After doing Irish Studies in Queen's, Sean was a "traditional arts field officer" for the Northern Ireland Arts Council between 1987 and 1995. He is now living in his home town of Drogheda. Exactly a decade younger, Belfast-born multi-instrumentalist Desi is a friendly, self-deprecatory character; the hoarse voice readily wheezing off into absurdist Northern laughter. He is a former "artist in the community" for the Arts Council in the North, and has just finished a Ph.D thesis on ethnomusicology - about traditional music in Brittany, where he lived for four years.
At 34 - and six foot three inches - Dubliner Ronan is both the tallest and the babe of the trio.
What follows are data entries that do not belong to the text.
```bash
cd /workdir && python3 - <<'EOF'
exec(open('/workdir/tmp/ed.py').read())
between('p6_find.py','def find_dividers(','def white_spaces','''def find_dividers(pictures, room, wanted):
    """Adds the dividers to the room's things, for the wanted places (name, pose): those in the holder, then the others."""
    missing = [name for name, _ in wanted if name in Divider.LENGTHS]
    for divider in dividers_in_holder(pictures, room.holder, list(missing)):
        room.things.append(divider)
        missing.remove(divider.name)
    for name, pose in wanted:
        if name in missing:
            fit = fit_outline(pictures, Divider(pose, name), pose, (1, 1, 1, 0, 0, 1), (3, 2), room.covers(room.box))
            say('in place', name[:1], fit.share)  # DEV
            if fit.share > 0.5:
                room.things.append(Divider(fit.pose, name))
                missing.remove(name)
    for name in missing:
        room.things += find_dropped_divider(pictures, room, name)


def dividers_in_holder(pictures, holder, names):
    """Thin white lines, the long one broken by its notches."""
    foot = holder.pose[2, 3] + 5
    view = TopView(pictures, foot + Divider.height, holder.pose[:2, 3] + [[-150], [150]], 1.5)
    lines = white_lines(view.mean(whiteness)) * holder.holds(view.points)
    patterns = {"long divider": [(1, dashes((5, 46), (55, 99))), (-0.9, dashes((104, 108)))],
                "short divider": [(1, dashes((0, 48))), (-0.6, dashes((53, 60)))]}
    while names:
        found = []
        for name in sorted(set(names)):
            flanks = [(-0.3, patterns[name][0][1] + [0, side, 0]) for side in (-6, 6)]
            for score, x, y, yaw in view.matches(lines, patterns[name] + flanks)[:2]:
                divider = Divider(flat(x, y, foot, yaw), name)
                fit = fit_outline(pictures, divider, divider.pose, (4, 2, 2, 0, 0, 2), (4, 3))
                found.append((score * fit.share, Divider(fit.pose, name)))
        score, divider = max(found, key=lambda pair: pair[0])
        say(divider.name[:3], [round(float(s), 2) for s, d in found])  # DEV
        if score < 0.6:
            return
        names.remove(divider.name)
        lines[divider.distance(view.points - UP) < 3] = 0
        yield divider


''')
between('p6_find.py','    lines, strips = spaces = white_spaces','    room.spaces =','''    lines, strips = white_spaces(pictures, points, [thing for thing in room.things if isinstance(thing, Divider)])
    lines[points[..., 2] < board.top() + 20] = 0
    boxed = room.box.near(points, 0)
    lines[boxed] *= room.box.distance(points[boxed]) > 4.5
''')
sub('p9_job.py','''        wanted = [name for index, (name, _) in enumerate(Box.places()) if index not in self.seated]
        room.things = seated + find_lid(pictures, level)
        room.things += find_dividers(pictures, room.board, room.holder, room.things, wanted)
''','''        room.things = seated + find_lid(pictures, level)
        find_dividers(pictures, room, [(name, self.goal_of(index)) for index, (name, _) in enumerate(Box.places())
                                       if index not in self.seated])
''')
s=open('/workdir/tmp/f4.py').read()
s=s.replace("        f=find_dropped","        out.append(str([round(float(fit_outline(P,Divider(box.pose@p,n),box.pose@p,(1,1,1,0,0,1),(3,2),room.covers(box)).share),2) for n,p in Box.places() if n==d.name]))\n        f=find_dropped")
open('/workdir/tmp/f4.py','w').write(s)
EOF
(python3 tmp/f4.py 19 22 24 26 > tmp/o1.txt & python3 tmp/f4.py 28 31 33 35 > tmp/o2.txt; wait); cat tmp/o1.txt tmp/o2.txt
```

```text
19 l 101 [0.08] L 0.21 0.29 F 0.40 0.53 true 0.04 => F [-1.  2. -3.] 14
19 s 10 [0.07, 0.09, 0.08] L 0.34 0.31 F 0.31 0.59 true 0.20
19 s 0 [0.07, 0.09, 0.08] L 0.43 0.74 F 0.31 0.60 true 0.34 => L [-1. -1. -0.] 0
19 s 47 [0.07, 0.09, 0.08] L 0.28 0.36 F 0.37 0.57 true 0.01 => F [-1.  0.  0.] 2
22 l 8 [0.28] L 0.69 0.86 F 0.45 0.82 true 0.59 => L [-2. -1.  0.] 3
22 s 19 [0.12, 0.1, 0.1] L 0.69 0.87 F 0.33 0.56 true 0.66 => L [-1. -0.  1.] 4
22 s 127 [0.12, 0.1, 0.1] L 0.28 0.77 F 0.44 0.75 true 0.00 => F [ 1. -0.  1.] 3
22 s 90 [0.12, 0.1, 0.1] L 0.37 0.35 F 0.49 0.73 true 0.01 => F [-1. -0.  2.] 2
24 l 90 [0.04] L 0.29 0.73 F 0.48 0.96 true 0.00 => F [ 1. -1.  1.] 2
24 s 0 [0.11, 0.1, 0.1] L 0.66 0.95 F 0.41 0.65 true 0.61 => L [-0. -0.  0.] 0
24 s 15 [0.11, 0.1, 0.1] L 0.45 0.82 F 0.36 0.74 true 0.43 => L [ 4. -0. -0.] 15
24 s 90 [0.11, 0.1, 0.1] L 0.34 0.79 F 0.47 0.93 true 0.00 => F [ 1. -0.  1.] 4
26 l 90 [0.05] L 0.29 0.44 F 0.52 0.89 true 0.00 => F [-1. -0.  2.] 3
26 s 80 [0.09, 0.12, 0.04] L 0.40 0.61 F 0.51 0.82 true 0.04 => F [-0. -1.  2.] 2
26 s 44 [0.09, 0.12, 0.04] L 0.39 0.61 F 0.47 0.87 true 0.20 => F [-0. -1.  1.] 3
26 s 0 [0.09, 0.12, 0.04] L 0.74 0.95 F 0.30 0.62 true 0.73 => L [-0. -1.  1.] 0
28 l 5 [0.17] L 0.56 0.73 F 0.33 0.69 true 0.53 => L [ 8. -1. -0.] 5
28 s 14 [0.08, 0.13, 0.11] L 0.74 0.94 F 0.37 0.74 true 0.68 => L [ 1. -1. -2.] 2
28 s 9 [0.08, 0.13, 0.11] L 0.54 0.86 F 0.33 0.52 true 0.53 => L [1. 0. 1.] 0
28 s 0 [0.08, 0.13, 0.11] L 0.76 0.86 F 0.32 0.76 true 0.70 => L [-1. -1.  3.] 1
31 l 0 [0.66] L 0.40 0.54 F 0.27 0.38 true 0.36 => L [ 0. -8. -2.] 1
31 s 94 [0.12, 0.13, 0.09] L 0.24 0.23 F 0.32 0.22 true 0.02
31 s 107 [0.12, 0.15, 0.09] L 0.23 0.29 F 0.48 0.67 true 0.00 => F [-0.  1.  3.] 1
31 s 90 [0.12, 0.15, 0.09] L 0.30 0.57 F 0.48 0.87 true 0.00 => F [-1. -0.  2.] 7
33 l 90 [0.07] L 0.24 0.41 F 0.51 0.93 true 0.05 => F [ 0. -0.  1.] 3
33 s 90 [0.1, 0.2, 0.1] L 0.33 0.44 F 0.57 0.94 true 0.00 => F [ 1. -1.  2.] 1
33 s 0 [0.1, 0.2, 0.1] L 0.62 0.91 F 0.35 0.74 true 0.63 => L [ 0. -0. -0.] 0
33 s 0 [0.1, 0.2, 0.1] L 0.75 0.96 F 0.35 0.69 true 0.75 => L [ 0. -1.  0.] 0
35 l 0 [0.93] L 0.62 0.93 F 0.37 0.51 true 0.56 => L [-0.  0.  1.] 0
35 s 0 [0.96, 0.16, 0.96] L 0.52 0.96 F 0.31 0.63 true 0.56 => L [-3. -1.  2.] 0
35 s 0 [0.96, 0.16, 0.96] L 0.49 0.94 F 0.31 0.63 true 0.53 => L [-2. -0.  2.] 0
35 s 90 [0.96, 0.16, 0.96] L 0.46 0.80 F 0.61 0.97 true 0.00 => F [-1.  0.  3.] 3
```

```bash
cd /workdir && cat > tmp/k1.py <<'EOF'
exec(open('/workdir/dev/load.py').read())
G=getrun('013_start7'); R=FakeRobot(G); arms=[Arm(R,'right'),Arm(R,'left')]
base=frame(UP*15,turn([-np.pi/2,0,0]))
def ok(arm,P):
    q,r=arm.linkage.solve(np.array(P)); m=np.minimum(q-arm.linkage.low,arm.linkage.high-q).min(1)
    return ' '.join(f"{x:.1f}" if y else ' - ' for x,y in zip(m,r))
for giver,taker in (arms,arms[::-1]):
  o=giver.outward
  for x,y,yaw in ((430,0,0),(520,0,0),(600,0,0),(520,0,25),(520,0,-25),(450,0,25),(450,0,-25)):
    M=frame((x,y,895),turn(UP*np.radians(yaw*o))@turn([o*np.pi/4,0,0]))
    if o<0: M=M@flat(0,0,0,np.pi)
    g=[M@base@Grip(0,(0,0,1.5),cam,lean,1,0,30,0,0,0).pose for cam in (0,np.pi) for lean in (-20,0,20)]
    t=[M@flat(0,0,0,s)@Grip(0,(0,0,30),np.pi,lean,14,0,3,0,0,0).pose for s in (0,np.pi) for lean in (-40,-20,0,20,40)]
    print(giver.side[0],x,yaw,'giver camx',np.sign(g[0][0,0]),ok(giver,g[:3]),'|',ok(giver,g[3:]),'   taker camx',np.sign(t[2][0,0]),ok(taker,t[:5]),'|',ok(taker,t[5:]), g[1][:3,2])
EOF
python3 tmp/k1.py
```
A technically proficient piper, he oozes confidence from every clean-shaven pore. Having won several All-Ireland and Fleadh prizes, he made his own concert-pitch (in D) pipes himself.
The band came together in Carberry's pub in Drogheda and, later, in the trad scene in Belfast during the Troubles.
"Belfast had a kind of an intensity to it because to go out and play music was almost a statement, even to go out socialising in Belfast, you were making a conscious decision to go out in spite of all this shite that was going on," says Desi.
Even Ronan would go up North regularly to check out older Belfast musicians such as Sean McAloon, the Falls Road piper and reedmaker. "McAloon was a big uilleann piper on the Falls Road when there was only a handful in the country," says Sean. "Even when the Troubles began, he was teaching people from the Shankhill Road."
Desi did not grow up with music in the house - "although my da was a great old yarn-spinner" - but coming from University Street, then an old working class area, he was only around the corner from Botanic Avenue where Tommy Gunn (the influential Fermanagh fiddler and Boys of the Lough founder-member) held court in his B and B.
Sean's background is different: "My father and his mother's side were all Co Meath musicians, the classic rural background, but I came from a seaport town and people there had all kinds of fascinating songs. This whole thing about folk music being a rural thing is nonsense, it was a popular culture and it was everywhere."
While still a schoolboy, he recorded locals and factory workers, in particular a great local song-source, Mary Ann Carolan - "one of the Usshers, a Drogheda woman who never left the town in her life." He adds: "My grandfather sang shanties."
Ronan, meanwhile, had a famous grandmother: Delia Murphy from Mayo, the Irish balladpopstar of countless 78s (If I Was A Blackbird, Spinning the Wheel, for instance).
"They had this practice set of pipes which Leo Rowsome had made for my older brother Garvan, but he stopped playing. So they started me when I was seven, and then drummed it into me, and took me to the Piobairi Uilleann from the beginning, and did all the Fleadhs, won the all-Irelands."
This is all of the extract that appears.